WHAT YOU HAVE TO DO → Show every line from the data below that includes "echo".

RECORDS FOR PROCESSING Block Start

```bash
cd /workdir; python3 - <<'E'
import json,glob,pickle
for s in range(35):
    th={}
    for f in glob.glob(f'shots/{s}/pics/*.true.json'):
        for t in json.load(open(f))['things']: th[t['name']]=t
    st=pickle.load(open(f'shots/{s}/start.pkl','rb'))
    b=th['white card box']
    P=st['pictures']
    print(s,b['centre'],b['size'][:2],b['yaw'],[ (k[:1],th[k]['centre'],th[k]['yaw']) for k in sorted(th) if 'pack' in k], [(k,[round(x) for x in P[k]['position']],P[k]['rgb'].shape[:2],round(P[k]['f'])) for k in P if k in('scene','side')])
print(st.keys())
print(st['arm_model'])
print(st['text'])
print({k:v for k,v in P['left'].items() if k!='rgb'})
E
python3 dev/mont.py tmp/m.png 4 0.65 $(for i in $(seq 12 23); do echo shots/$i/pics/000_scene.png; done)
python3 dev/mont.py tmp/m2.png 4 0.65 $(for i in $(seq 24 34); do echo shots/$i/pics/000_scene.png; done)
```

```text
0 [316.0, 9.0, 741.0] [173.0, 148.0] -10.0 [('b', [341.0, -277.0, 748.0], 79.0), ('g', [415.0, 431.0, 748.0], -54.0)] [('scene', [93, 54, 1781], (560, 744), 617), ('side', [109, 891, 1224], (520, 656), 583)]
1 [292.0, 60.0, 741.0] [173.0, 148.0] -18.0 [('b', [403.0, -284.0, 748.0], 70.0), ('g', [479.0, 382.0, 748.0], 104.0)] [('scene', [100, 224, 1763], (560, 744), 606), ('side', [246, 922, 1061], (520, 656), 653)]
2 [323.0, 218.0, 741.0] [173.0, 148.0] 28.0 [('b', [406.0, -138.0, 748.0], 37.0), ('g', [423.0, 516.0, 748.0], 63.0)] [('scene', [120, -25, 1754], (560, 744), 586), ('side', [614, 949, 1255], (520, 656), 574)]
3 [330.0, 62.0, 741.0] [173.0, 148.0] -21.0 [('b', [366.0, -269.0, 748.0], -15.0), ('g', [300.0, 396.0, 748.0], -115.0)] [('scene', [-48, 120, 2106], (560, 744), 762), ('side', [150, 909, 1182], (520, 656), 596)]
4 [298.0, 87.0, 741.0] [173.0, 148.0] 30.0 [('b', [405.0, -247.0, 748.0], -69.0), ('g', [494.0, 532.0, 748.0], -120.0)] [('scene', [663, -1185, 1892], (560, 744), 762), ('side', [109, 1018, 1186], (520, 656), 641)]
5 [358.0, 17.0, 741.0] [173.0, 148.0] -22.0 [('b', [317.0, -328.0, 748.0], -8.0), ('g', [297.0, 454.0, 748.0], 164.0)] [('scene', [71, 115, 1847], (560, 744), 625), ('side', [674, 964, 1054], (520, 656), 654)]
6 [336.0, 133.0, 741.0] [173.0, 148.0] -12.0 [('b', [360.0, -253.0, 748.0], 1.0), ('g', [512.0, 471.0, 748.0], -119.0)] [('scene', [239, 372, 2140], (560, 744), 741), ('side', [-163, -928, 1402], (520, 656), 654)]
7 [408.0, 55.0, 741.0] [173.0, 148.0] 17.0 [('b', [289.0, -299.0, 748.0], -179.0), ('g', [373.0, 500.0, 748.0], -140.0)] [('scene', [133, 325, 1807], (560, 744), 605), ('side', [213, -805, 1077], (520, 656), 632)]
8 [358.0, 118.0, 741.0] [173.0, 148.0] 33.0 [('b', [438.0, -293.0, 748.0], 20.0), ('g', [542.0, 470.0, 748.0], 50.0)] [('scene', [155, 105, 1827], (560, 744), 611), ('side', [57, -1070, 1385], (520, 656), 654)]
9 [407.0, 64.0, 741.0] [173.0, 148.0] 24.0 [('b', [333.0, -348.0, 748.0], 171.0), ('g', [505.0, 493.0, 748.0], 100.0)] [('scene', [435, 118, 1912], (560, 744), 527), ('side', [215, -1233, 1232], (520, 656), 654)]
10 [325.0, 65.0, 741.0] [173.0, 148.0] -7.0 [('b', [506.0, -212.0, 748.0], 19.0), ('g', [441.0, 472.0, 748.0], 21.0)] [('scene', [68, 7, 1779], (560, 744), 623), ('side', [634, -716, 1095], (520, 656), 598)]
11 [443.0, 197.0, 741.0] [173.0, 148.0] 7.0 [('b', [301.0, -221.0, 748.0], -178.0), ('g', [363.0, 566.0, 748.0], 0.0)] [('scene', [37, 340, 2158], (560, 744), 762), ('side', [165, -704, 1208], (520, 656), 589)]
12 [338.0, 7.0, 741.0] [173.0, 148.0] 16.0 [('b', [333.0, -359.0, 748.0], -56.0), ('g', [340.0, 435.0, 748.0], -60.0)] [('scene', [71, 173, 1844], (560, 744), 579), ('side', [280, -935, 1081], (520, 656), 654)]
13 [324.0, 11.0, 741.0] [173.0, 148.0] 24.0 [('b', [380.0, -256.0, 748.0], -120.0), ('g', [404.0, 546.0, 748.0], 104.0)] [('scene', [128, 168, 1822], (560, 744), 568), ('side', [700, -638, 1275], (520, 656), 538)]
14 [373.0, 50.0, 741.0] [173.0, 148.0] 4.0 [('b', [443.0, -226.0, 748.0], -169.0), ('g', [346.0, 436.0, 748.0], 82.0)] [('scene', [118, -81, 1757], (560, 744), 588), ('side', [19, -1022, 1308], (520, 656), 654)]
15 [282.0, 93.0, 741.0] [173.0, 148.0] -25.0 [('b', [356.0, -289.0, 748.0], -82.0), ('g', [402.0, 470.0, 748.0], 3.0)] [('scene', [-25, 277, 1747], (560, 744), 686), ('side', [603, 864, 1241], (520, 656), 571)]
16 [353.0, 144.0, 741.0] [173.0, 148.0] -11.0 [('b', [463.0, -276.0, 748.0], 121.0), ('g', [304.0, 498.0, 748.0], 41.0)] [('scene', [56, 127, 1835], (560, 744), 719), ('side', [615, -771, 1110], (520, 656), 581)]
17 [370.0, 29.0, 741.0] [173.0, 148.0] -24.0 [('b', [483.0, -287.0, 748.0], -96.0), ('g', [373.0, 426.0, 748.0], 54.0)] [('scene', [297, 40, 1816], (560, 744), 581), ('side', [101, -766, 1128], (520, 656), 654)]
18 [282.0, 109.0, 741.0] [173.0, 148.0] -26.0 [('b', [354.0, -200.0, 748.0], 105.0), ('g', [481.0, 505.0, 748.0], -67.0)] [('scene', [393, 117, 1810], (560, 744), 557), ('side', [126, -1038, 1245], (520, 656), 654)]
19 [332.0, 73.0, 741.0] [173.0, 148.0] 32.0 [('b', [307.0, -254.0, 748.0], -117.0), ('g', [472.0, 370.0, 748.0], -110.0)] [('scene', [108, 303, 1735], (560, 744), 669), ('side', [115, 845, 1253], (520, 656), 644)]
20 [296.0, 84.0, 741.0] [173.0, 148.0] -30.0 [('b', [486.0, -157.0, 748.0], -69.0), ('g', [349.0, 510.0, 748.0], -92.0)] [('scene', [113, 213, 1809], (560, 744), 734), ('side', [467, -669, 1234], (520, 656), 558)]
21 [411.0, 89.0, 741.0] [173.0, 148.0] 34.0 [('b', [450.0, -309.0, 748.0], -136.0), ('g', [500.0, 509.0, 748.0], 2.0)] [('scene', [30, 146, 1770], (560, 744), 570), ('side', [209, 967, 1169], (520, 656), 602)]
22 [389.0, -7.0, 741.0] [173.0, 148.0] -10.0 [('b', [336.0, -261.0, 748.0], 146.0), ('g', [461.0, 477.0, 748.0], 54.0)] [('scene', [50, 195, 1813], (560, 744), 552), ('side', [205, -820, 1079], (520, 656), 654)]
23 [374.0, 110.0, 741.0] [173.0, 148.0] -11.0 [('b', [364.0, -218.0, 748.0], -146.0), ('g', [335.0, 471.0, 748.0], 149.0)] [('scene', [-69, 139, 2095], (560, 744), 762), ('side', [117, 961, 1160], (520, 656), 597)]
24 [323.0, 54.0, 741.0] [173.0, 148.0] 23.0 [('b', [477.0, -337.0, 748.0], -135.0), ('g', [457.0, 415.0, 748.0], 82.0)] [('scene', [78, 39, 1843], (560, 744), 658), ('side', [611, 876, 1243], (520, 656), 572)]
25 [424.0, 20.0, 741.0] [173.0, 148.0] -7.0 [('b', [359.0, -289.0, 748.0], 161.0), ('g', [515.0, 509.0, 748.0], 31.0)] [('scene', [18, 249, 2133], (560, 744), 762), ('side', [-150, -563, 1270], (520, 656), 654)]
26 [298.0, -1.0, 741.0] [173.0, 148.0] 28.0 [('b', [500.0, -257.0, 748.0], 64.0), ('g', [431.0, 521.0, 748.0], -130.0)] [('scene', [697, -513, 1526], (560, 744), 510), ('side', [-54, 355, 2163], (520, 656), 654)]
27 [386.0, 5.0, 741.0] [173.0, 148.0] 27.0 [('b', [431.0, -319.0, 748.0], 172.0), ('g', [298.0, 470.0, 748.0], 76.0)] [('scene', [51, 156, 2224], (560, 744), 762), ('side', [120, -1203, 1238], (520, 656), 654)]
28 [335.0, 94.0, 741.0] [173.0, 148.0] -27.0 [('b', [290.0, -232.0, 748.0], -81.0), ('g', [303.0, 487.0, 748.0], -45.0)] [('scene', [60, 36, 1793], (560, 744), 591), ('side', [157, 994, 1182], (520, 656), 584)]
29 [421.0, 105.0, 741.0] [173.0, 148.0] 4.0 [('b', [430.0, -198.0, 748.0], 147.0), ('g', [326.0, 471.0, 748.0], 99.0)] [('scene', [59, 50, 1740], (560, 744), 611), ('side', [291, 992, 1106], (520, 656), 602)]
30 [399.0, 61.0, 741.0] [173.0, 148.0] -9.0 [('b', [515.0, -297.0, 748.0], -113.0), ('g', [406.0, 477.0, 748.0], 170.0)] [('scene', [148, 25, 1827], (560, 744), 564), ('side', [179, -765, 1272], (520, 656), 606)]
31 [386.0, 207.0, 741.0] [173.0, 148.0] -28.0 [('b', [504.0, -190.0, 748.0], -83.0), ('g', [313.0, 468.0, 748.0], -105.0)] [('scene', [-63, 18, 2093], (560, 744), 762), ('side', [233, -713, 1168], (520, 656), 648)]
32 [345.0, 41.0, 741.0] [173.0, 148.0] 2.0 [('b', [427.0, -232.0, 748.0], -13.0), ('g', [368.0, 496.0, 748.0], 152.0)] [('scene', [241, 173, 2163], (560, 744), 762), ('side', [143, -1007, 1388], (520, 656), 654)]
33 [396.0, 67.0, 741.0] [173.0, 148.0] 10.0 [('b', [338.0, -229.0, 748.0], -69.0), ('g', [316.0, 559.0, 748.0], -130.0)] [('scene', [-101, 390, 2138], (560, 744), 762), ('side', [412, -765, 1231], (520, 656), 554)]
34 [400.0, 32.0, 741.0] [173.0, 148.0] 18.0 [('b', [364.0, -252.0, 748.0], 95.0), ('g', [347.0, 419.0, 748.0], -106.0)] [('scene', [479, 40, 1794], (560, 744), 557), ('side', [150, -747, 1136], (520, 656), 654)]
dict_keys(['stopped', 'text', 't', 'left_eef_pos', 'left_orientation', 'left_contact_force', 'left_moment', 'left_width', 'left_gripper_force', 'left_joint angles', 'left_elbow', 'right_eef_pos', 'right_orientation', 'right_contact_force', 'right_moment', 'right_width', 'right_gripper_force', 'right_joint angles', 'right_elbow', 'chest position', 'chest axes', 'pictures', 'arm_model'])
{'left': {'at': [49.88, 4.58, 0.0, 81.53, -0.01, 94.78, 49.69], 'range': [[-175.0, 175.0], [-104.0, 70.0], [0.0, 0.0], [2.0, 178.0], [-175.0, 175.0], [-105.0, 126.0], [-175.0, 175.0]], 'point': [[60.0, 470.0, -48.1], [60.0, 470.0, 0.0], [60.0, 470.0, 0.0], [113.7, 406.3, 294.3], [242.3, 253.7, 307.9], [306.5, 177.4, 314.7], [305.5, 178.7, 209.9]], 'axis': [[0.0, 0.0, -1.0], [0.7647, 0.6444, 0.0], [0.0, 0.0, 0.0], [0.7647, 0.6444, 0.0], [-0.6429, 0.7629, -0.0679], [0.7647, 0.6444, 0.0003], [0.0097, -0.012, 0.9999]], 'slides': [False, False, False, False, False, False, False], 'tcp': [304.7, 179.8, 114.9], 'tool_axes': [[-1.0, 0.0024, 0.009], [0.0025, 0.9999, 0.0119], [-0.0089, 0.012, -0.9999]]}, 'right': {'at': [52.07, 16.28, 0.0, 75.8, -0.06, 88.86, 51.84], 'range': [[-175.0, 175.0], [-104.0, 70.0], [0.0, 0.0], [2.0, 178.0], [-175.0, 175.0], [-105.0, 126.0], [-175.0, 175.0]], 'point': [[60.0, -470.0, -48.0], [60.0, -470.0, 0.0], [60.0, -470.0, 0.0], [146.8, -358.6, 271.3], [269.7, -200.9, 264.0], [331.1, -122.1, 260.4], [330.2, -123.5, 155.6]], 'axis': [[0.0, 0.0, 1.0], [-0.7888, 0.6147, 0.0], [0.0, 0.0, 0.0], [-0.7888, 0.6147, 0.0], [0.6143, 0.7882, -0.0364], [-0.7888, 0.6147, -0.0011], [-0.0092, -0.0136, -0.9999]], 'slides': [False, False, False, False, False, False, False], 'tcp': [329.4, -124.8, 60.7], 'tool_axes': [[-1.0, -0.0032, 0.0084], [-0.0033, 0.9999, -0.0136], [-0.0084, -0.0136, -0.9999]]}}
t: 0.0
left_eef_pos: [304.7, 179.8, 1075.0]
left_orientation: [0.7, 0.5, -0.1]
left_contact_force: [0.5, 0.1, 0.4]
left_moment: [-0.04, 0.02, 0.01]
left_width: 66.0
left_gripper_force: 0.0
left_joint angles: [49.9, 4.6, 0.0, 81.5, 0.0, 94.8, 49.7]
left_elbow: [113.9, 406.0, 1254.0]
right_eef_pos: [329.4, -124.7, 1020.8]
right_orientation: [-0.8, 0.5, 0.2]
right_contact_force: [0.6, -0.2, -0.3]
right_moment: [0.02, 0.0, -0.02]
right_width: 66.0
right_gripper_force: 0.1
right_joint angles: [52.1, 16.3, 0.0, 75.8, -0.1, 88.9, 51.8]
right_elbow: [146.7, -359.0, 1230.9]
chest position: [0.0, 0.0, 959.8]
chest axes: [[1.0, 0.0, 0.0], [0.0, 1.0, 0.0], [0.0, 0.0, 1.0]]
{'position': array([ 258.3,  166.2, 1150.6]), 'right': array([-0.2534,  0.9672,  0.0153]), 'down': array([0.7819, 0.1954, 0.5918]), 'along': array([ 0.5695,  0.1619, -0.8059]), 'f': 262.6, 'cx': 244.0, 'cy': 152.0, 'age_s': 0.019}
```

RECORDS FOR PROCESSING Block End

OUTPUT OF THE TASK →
python3 dev/mont.py tmp/m.png 4 0.65 $(for i in $(seq 12 23); do echo shots/$i/pics/000_scene.png; done)
python3 dev/mont.py tmp/m2.png 4 0.65 $(for i in $(seq 24 34); do echo shots/$i/pics/000_scene.png; done)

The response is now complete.